Friday, March 8, 2013

Screaming at the Velvet Bubble

Esoteric ramblings


For some reason this quaint video of Tampa Bay Buccaneers fans celebrating on the field after the final game of the 1977 season, which saw the second-year expansion franchise win its second straight game after starting off its NFL run with 26 losses in a row, has me transfixed:




It's just a lovely moment in time. The fans are on the field and some are tearing down a goalpost yet the scene has its own calm order and even a beauty about it. The police are present but there are no apparent problems and the fans seem well-behaved and comfortable on the field of play. One can feel an organic sense of community between an NFL team and its fans that is totally absent in the world of bigtime sports today.

For of all the thousands of ways modern corporate sports expresses its utter soullessness, the game-day experience has to rate near the top. Going to a game today means a non-stop assault on the senses, both in mass advertising bombardment and a constant aural and visual stampede that seems designed to prevent the spectator from settling in to watch.... the game.

Contrast the '77 Buc fans with this disgusting mess:




Note the canned appeal to fan enthusiasm. Note the number of officially-licensed merchandise our modern consumerist sports fans drape themselves in. Note the shrill, childish appeal to an artificial excitement as opposed to the casual yet more authentic joy shown by the Tampa fans.

It's not just the NHL that has lowered itself to this crass presentation. The NBA and NFL are every bit as vulgar and overtly commercial in their game-day experience. MLB is relatively constrained by the traditional pastoral nature of its game, but is struggling to overcome those limitations and join in on the rot.
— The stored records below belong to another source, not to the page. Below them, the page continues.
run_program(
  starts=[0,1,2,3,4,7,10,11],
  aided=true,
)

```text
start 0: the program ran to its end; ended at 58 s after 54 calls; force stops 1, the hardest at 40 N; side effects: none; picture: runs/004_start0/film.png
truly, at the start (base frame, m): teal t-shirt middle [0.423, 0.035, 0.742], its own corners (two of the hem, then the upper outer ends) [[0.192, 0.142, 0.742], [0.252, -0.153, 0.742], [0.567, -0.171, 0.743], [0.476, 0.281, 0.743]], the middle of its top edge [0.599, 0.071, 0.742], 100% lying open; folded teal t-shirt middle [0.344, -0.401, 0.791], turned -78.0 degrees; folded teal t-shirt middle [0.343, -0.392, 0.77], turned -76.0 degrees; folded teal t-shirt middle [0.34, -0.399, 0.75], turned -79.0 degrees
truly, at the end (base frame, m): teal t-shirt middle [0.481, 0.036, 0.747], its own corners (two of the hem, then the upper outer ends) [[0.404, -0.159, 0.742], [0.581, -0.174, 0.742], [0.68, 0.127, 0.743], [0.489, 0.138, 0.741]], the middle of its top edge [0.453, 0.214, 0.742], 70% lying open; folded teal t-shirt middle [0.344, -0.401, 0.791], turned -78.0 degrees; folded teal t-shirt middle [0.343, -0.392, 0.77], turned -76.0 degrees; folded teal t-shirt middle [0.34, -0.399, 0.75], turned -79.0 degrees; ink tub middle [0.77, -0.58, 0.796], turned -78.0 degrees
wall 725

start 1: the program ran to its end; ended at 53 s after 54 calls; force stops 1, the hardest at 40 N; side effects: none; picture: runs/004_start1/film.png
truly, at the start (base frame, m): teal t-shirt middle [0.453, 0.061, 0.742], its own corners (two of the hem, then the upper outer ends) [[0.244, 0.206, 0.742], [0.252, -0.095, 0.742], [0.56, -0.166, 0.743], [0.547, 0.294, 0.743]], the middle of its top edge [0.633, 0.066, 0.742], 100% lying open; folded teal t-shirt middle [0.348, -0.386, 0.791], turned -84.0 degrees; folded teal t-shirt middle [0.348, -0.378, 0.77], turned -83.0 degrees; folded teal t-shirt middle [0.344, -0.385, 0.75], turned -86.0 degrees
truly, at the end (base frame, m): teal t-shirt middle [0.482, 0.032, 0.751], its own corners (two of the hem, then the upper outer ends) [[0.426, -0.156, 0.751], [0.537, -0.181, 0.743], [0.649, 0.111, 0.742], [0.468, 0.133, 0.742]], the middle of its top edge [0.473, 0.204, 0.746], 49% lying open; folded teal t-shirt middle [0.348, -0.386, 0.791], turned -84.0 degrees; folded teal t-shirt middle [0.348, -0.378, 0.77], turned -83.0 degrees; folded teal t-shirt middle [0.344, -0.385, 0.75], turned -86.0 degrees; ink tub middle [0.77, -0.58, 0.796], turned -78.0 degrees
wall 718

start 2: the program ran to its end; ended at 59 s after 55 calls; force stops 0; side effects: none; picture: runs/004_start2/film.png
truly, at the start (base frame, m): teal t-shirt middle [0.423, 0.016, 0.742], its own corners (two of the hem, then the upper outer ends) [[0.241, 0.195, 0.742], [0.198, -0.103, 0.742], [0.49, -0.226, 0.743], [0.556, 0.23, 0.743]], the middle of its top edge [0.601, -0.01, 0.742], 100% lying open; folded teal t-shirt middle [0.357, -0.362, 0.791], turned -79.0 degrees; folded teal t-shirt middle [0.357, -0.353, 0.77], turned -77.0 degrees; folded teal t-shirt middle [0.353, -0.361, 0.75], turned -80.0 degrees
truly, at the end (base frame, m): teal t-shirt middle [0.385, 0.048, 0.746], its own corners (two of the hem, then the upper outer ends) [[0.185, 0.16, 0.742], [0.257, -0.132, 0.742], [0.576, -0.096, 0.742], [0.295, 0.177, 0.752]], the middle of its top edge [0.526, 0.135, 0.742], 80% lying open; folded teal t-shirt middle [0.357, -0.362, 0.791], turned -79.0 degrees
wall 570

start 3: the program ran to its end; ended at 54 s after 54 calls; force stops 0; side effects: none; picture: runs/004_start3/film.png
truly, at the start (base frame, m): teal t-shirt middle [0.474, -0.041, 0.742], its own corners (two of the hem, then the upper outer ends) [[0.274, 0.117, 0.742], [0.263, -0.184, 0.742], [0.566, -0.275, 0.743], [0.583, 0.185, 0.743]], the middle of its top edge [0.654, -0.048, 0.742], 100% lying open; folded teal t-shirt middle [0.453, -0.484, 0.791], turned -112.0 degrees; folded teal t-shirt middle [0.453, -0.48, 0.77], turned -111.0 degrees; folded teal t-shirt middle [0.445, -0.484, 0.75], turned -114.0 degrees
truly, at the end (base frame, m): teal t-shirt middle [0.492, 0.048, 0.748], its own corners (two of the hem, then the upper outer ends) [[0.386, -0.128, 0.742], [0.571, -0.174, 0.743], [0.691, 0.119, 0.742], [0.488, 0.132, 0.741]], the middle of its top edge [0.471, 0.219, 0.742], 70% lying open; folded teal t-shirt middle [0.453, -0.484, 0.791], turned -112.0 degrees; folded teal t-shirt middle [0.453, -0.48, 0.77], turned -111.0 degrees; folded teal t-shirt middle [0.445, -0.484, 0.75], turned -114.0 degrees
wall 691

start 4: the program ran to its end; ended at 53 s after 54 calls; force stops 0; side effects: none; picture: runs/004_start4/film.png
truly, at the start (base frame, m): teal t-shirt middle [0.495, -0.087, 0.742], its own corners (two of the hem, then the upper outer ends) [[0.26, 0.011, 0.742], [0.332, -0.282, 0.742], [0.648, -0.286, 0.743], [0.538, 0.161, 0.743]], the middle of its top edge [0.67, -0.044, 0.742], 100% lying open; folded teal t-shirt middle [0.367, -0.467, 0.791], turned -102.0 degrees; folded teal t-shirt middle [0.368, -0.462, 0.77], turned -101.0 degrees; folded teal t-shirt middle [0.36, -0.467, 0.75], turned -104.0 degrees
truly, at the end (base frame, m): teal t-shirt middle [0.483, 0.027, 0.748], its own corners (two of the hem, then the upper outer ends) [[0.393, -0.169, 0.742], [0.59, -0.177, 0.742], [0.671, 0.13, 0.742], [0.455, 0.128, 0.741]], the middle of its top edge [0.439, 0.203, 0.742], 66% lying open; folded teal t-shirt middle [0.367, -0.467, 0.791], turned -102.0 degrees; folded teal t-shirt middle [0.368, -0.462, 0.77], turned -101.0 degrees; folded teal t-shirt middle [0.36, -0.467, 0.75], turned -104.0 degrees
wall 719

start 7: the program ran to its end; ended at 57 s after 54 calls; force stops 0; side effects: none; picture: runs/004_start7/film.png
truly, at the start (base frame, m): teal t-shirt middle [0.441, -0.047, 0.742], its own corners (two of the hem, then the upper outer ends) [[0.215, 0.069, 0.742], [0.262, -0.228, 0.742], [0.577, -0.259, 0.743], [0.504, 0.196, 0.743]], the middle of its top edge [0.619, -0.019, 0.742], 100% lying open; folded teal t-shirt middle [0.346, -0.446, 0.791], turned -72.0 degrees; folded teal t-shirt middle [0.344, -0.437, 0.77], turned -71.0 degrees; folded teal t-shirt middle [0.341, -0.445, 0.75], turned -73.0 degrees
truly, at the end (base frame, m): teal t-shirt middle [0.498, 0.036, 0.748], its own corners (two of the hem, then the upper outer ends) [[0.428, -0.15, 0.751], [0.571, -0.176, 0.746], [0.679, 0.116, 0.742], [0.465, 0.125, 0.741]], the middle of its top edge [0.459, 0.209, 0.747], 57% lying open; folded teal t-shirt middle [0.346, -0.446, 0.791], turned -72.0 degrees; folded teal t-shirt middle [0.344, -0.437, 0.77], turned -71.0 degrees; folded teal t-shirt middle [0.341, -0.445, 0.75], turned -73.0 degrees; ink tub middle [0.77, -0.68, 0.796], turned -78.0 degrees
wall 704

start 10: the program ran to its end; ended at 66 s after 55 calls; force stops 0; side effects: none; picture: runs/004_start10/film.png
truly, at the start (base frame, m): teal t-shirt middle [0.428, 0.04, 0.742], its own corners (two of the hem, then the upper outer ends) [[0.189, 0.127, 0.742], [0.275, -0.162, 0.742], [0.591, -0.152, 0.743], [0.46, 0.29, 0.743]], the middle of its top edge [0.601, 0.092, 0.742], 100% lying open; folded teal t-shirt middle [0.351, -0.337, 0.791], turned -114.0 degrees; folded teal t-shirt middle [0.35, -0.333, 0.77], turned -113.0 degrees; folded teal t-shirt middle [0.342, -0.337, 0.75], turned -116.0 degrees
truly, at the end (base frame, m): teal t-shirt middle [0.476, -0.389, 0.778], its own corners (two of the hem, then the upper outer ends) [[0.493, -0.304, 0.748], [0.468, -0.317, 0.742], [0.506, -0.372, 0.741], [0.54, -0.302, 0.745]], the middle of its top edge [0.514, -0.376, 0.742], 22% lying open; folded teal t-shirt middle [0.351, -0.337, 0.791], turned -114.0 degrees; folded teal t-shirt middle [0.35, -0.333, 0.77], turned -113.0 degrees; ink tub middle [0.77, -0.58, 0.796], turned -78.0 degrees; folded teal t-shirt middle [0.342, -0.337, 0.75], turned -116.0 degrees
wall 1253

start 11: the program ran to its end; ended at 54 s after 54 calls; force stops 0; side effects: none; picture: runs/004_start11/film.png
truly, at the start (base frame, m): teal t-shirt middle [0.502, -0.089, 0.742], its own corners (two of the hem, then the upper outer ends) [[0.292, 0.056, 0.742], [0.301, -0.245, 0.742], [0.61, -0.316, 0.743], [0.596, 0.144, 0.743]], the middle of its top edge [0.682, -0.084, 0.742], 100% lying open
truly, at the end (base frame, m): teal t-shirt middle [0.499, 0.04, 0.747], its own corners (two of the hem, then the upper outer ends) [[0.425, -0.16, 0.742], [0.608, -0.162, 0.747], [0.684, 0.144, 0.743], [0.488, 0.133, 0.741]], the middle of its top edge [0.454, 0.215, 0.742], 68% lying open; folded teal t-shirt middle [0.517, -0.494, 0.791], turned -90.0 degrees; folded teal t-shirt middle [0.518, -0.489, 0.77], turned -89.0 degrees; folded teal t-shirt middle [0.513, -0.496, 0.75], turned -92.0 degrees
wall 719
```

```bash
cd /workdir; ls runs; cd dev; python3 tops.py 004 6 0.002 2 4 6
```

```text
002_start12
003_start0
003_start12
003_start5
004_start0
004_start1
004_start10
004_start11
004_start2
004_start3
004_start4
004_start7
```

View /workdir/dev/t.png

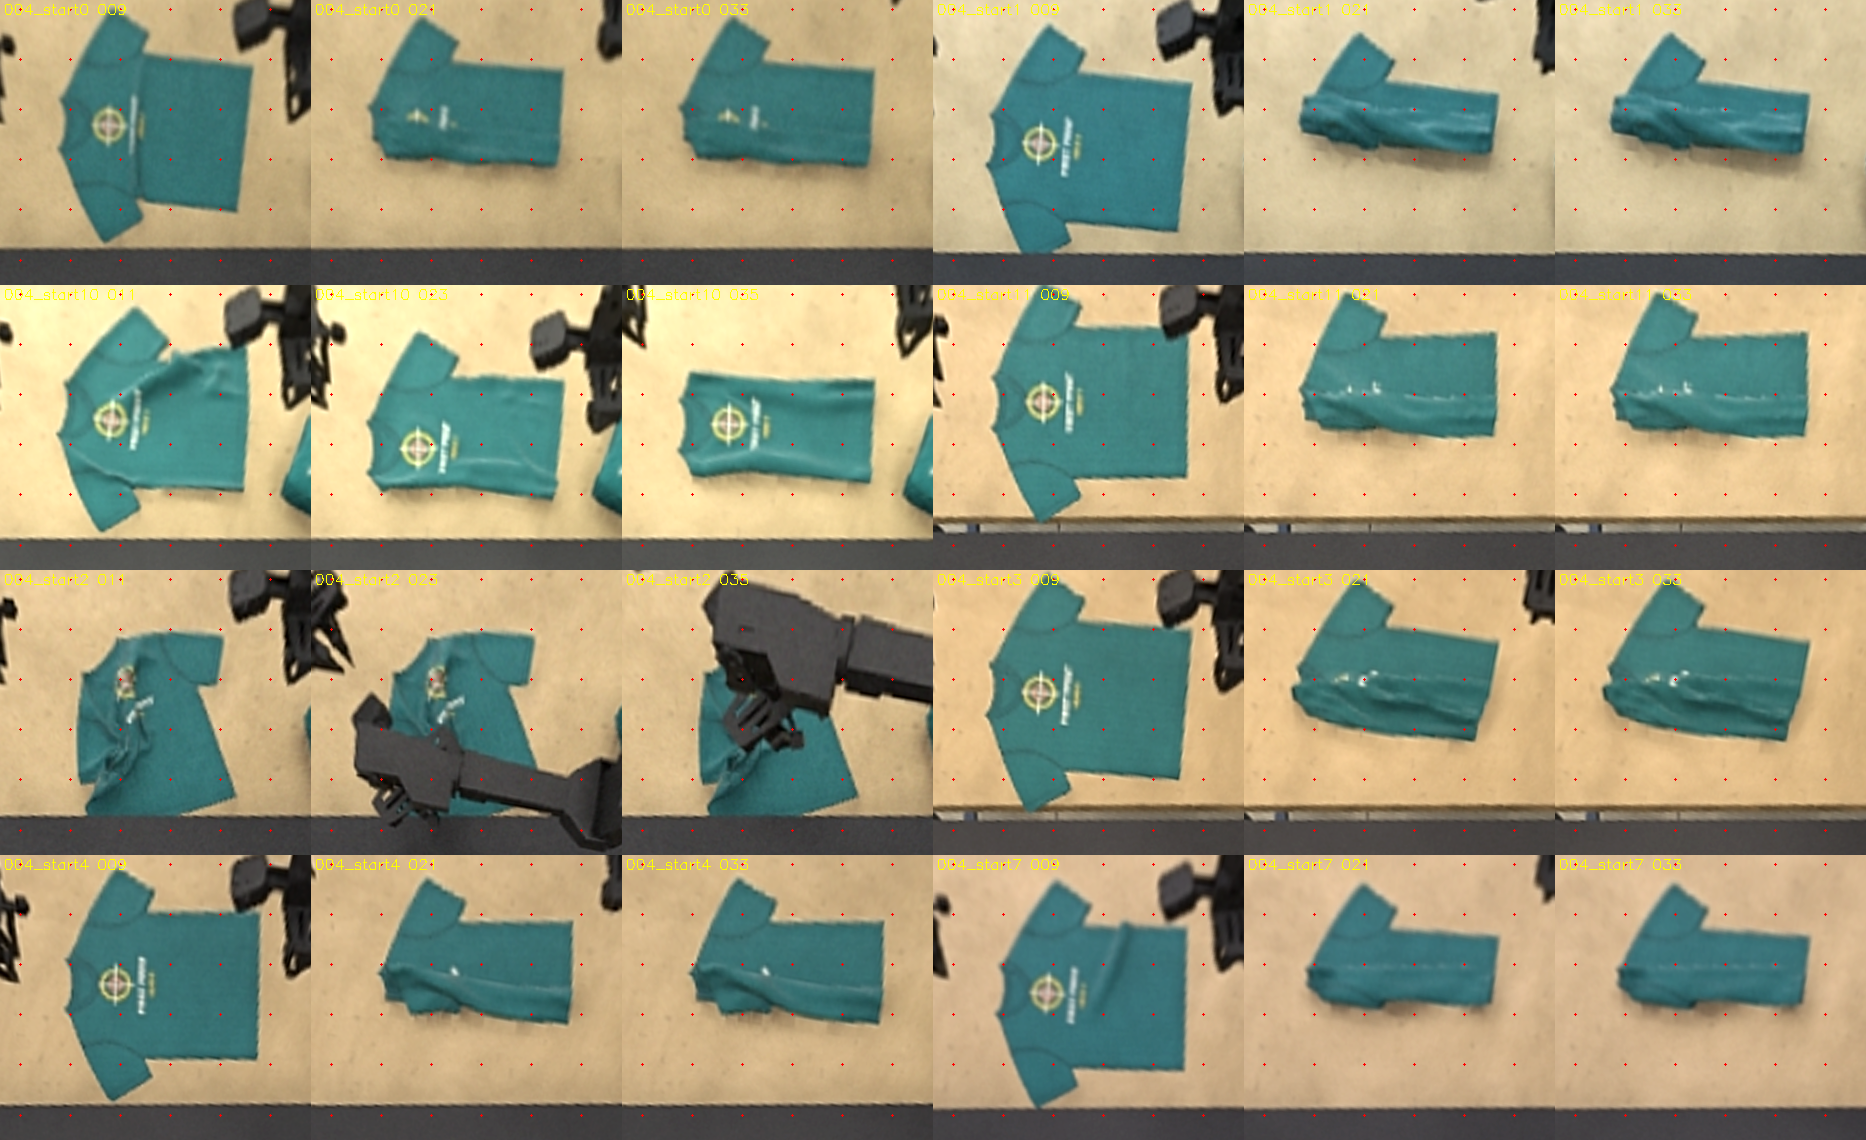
A ticket to a sporting event used to mean a night watching talented players perform. Now it is as much, if not more, about the "show" than the game itself.

Really, now: How does that Verizon Center stupidity differ from this?




This is all another way that the corporate sports machinery has separated the fan from the game. I recall reading Washington Post sportswriter William Gildea's captivating book "When the Colts Belonged to Baltimore" some 20-odd years ago. Gildea talks of going to confession at his local Catholic parish on a Saturday evening as a young boy and standing in line next to Gino Marchetti, then going to Memorial Stadium the next day and cheering him on.

Yes, those days are gone forever, but look how far we've slid from that kind of tie between town and team.

Nowadays, you sit in your seat and "make some noise" when the exploding scoreboard cues you like a trained seal. The multi-millionaires you are cheering for are kept under glass like a priceless museum exhibit.

What's more, we've turned our athletes into pixels in a video game. You do not relate to a pixel. You manipulate it and enjoy the sensory thrills it provides in bursts and spurts.

You do not engage the "event". You respond to the defined "highs" within the defined boundaries. In short, you remain behind the ropes and bask in the reflected glory of the spectacle.

Before the dominance of the corporate dullards, pro sports was accessible. It was something you could touch. Now it is mass-produced product wrapped in a velvet bubble. And inside that velvet bubble is a tattooed thug hopped up on steroids, crashing like a pixel into another blinking light.

We're never getting on that field in Tampa Bay again, folks.



1 comment:

  1. If fans ran onto the field now they would be tased and then beaten mercilessly. They may even end up in a Baltimore jail.